To understand the Cross one must move to the end of the Lenten journey and the Triduum: Holy Thursday, Good Friday, and Holy Saturday. Holy Thursday reminds us that ashes lead to the Eucharist, the breaking of the bread and the outpouring of wine. Jesus, before his death, points to his own death and rising by sharing his presence with the believing community.

At the same Eucharist John’s gospel gives us yet another symbolic action to explain this movement from death to life. John writes about the washing of the feet and notes carefully that Jesus took off his robes before washing feet. This points to that self-emptying by the Lord. Further, the Apostles are reminded that they must do what the Lord and Master has done, i.e., empty themselves in service of others.

Easter Mystery
Good Friday presses us to see the Cross as victory over sin and death. John’s Gospel speaks of that same reality, where Jesus reigns victorious from the Cross.

Holy Saturday, the Great Vigil of Easter, is baptismal, when the elect go down into the waters and come out alive in Christ Jesus. The way to Easter life is to go down into the waters and die in Christ, only to be lifted up in him by the Father to resurrection. This is the culmination of the path to discipleship.

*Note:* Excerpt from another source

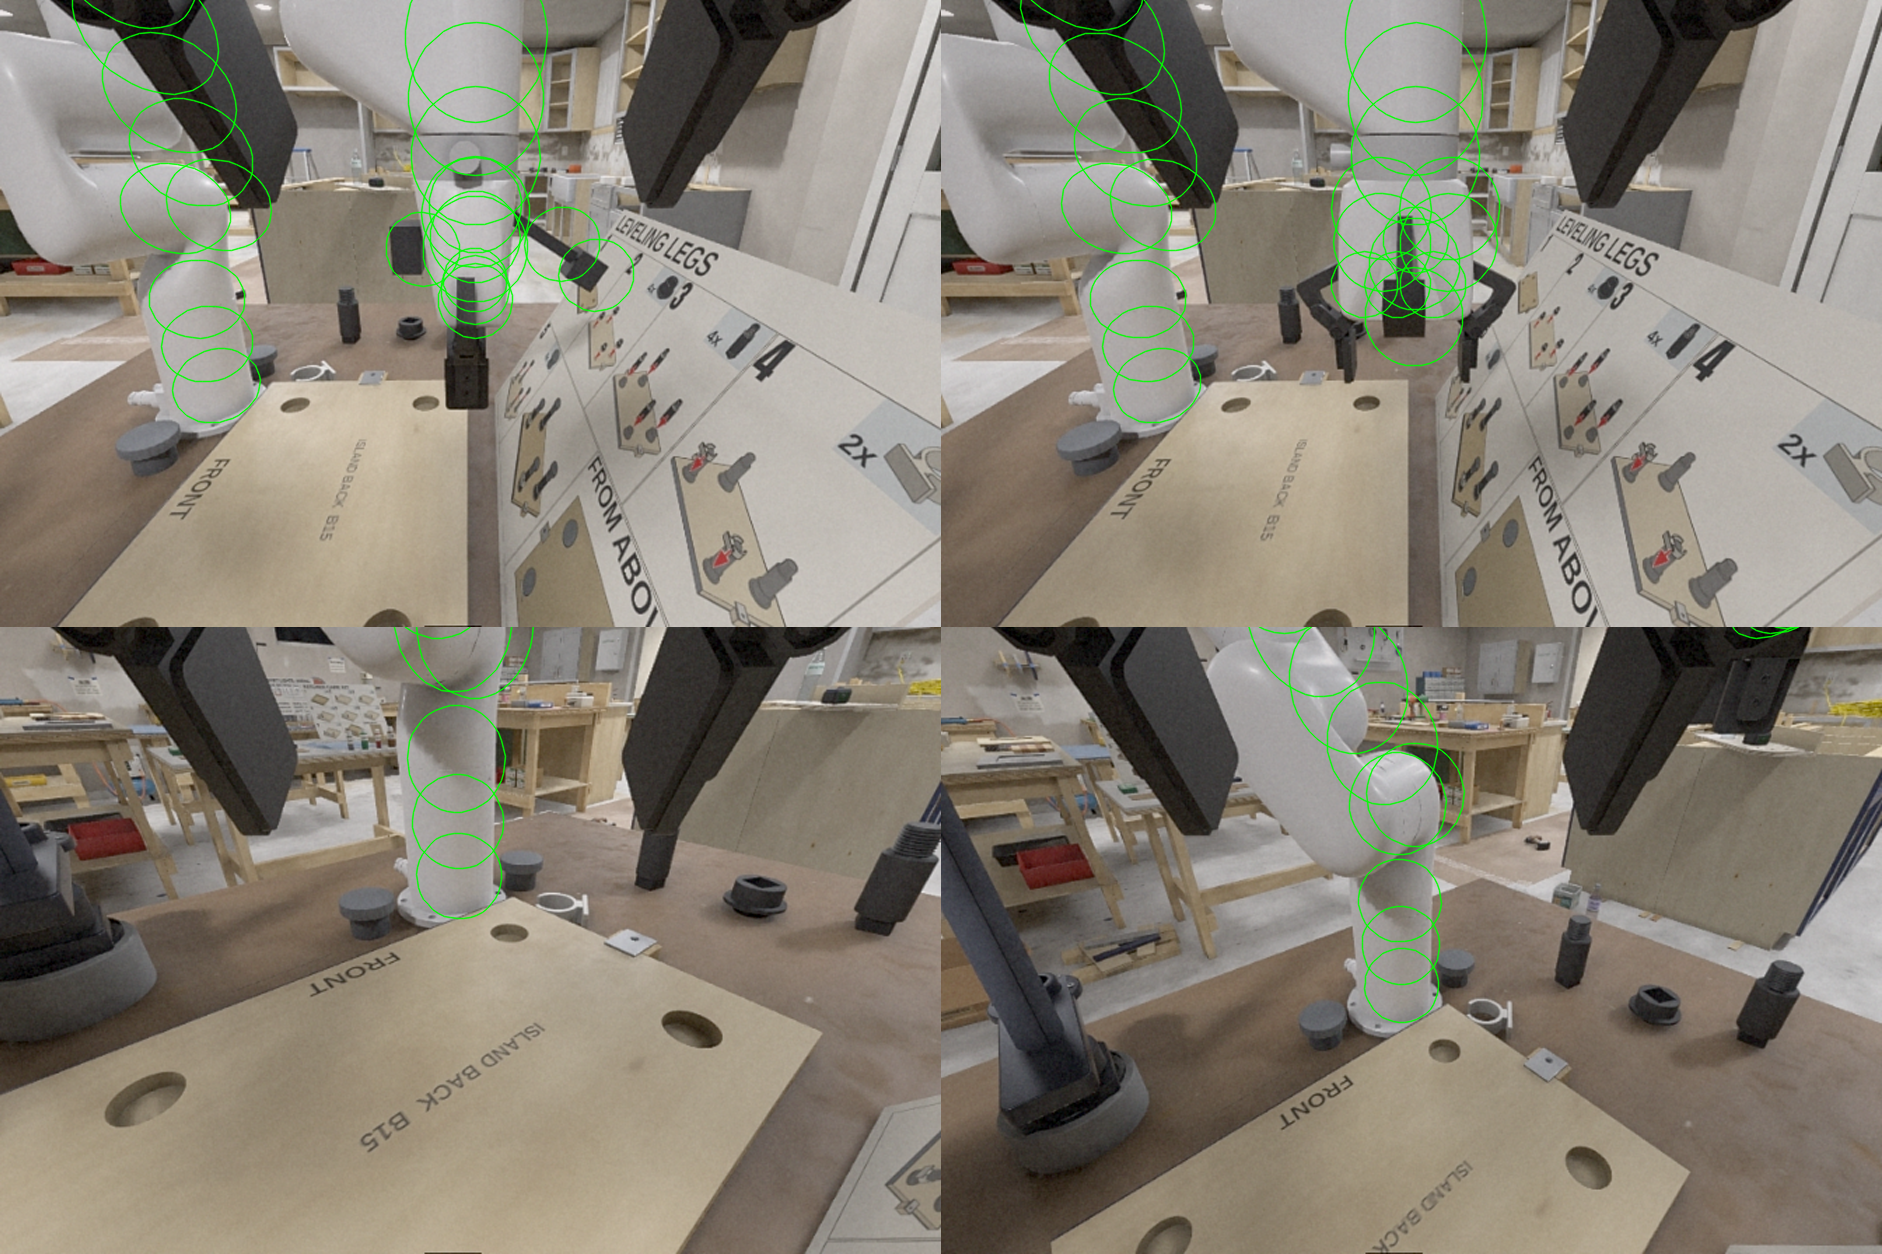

Ashes at the beginning of Lent are about death to life in Christ. They are about conversion of heart and following the Lord. Ashes are like bread broken and wine poured out. The accompanying prayers when the ashes are given speak of their meaning. “Be converted and believe in the Gospel,” we hear. An alternate form explains more clearly: “Remember that you are dust and to dust you will return.” The way to gospel life is to pass through death to life. Lent calls us to find that new life in Jesus’ Easter mystery.

Ashes are neither about outward signs nor showing our piety to everyone. They are an invitation to the breadth and depth of the mystery of Christ in our lives.